“Sex Symbol”: para lá da nostalgia
Texto: ANDRÉ LOPES
À partida, a noite seria especial: com a premissa de apresentação de Sex Symbol a partir de um palco onde estaria reunida a formação que os Pop Dell’Arte tinham em 1995, à exceção de Pedro Alvim, que morreu no ano passado e a quem este concerto acabou por ser dedicado. O atraso face à hora marcada foi considerável, mas o perdão não tardou a chegar: ver JP Simões e Luís San Payo de regresso – na guitarra e na bateria, respetivamente – foi um dos principais motivos para que a noite se tornasse única.
Sex Symbol acaba por ser um dos discos mais significativos dos Pop Dell’Arte, especialmente pelo equilíbrio entre as guitarras consideravelmente próximas de um rock dito “convencional”, num alinhamento que mais cedo ou mais tarde extravasa para delírios de eletrónica ou mesmo por uma dimensão mais exploratória das cordas elétricas. Enquanto banda de palco, a fórmula mantém-se ao longo dos anos e resulta em pleno: a pose teatral e postura de crooner que João Peste enverga contrasta com as guitarras fortes de temas como Zip Zap Woman ou Orange Kaleidoscope, dando continuidade ao culto de uma masculinidade alternativa – nunca tóxica.
Esta foi ainda uma oportunidade de relembrar canções que não escutávamos em palco há algum tempo: A Sex Machine (with hands to kill), Ragga mecca mix e H2T perfazem a secção mais eletrónica de Sex Symbol e a transfiguração das mesmas para contexto de palco resultou de forma muito eficiente, por via dos apontamentos melódicos de JP Simões e do baixo de Zé Pedro Moura, que será sempre um dos principais motores de ritmo das canções dos Pop Dell’Arte. Eventualmente, o mesmo torna-se protagonista como acontece no jazzístico Be Bop. Sex Machine recebeu nesta noite uma versão renovada, com guitarras extras a enquadrarem perfeitamente a voz profunda de João Peste.
Torna-se interessante pensar no propósito de revisitação de um disco em contexto de palco. Quanto acontece de forma massificada como sucedeu, por exemplo, com a última digressão de Patti Smith em redor de Horses, é possível considerar eventualmente um propósito comercial assente na mercantilização da nostalgia. A escala não é comparável, e o propósito não será certamente o mesmo – algo comprovado pela plateia que só preencheu parcialmente o espaço do Titanic Sur Mer, mas que ainda assim soube ser calorosa com My Funny Ana Lana e, já na segunda parte do concerto, Loane & Lyane Noah e Sonhos Pop. A melódica La La La (It’s a Wonderful World), que integrará o próximo disco da banda, começa entretanto a dar provas da sua capacidade de se tornar um futuro clássico para os Pop Dell’Arte.

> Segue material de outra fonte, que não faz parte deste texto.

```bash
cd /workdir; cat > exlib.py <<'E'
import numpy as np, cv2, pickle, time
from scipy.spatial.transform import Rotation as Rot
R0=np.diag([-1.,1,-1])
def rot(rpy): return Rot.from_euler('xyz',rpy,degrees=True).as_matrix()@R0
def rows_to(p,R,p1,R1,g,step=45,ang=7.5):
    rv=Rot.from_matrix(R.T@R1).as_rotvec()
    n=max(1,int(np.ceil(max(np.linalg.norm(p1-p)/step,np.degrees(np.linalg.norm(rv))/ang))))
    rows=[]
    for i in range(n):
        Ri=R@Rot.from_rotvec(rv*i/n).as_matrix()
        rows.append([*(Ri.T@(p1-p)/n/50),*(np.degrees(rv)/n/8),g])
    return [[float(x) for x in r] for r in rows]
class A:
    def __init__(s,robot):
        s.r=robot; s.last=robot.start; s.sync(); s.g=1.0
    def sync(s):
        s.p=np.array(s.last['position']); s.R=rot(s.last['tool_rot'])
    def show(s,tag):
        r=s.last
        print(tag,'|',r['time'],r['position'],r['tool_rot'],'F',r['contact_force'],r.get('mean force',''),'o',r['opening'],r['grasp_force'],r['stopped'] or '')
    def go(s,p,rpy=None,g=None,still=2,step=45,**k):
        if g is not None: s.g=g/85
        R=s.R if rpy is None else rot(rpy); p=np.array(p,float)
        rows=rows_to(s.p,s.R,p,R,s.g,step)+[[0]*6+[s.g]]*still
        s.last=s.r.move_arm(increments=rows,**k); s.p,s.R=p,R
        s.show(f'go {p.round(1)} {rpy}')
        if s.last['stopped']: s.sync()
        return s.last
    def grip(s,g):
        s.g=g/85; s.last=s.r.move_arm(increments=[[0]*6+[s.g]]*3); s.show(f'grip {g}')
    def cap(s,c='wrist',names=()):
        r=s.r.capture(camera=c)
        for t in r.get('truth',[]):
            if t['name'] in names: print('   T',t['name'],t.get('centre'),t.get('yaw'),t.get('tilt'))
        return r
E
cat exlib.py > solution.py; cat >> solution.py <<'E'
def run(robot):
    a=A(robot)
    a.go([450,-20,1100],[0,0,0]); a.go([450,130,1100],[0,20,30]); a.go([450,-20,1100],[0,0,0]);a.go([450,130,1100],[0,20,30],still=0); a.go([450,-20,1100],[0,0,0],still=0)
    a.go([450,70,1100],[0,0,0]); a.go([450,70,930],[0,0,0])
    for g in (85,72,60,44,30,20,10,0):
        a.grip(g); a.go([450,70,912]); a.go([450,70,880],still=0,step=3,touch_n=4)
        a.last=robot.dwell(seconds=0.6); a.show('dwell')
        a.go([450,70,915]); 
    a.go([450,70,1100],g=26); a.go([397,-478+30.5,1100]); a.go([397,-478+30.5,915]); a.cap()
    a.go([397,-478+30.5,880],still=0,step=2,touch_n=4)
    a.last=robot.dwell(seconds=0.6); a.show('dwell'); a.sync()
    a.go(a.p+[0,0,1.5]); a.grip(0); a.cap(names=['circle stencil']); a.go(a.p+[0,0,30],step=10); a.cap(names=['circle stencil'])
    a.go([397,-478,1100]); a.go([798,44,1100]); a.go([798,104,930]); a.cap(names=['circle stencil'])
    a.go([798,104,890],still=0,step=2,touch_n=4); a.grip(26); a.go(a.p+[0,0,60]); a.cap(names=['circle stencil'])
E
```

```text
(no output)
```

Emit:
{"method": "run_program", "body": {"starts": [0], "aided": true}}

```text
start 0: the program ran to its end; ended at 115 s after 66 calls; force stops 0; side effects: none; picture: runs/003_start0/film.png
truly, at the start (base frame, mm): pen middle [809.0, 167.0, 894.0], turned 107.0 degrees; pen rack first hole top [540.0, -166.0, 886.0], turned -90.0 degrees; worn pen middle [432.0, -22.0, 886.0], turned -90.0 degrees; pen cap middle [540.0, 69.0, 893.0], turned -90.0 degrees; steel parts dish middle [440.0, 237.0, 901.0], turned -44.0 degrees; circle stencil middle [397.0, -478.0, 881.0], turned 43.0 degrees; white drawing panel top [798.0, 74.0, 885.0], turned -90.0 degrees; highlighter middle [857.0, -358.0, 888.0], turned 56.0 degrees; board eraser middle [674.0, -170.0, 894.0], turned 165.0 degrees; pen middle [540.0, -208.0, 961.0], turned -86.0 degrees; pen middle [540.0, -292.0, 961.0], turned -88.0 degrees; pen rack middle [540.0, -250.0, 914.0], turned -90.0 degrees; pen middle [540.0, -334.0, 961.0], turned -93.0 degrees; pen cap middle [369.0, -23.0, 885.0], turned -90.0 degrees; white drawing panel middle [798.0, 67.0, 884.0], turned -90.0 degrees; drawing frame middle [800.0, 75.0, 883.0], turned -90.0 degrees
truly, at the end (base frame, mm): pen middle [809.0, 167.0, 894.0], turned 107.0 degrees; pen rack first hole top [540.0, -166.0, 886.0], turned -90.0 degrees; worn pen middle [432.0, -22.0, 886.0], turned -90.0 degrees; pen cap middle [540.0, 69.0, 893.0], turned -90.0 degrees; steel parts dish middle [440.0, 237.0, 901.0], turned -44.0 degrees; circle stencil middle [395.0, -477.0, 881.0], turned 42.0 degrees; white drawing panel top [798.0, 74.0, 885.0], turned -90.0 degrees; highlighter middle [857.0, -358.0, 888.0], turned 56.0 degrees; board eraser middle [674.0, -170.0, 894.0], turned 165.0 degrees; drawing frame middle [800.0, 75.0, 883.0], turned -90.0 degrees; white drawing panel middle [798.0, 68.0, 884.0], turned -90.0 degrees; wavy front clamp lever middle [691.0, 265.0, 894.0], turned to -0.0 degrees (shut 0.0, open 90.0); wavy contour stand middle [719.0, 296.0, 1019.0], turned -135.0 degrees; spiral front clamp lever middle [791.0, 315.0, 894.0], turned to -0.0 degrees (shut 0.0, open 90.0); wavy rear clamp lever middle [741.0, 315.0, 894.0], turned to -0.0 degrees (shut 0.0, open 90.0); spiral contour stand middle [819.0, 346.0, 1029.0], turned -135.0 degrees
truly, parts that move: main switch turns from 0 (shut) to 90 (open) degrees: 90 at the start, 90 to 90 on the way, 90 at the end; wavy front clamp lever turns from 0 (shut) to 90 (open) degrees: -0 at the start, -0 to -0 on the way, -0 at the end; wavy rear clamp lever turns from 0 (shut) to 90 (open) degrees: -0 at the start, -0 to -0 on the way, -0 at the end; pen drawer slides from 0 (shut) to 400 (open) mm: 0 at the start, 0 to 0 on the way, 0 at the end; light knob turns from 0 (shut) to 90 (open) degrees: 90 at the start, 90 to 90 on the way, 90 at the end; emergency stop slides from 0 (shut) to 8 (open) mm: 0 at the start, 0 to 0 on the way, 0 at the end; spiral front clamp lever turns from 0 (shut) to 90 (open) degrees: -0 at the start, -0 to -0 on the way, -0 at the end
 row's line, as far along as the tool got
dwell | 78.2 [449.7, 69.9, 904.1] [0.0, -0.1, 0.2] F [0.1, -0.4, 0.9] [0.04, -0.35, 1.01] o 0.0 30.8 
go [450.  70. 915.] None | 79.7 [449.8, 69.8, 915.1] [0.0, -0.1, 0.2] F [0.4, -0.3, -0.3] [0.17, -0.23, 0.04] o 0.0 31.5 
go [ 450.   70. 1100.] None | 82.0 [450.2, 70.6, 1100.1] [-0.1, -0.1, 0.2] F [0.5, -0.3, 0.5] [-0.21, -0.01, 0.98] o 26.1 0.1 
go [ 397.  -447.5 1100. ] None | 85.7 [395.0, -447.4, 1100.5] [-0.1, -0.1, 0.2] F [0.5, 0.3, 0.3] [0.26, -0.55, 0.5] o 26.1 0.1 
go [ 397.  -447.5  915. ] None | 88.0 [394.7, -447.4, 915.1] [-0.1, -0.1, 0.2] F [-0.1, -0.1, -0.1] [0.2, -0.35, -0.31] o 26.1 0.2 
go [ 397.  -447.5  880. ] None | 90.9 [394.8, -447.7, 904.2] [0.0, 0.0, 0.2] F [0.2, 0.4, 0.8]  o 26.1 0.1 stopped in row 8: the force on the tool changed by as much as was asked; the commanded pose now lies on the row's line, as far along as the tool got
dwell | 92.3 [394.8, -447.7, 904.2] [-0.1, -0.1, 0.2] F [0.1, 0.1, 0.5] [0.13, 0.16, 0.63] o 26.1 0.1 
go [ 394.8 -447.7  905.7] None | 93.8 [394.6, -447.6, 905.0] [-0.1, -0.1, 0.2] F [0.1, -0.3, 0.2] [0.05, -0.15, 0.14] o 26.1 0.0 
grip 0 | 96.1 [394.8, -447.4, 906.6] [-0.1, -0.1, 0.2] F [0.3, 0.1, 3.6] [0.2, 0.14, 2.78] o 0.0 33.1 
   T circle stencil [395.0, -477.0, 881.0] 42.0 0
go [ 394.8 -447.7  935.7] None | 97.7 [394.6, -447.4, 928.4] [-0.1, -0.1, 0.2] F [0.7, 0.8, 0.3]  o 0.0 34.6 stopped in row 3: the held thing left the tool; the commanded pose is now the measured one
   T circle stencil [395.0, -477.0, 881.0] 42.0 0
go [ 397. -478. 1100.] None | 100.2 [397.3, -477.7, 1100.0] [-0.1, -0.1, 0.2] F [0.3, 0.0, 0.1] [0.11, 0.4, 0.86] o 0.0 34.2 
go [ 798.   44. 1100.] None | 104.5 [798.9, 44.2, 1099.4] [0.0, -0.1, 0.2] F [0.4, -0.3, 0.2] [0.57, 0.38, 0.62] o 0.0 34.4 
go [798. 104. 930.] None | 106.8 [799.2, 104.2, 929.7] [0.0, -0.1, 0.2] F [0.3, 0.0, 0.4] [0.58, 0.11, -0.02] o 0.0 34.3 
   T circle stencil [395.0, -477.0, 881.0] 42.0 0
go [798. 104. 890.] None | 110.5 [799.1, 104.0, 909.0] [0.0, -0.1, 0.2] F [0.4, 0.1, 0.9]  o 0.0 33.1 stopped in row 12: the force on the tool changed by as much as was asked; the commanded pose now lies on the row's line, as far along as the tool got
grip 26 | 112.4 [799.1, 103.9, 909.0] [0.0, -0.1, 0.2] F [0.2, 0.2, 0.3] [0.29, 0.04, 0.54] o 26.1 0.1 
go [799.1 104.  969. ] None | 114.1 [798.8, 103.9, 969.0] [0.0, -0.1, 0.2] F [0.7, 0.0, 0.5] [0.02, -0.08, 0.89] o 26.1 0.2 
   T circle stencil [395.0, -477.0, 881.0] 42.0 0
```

O final foi feito em modo de investida forte: Querelle e Esborre podem ter quase 30 anos, mas isso não lhes retira impacto e a fúria criativa que esteve na sua génese materializou-se ontem diante de todos. Para o futuro, a expectativa mantém-se face a um próximo disco. Os Pop Dell’Arte sempre foram erráticos no que diz respeito a prazos e espaçamento entre discos, mas, regra geral, a demora compensa. E oportunidades como a deste dia 22 de Abril garantem-nos a melhor forma de apressar esse compasso de espera.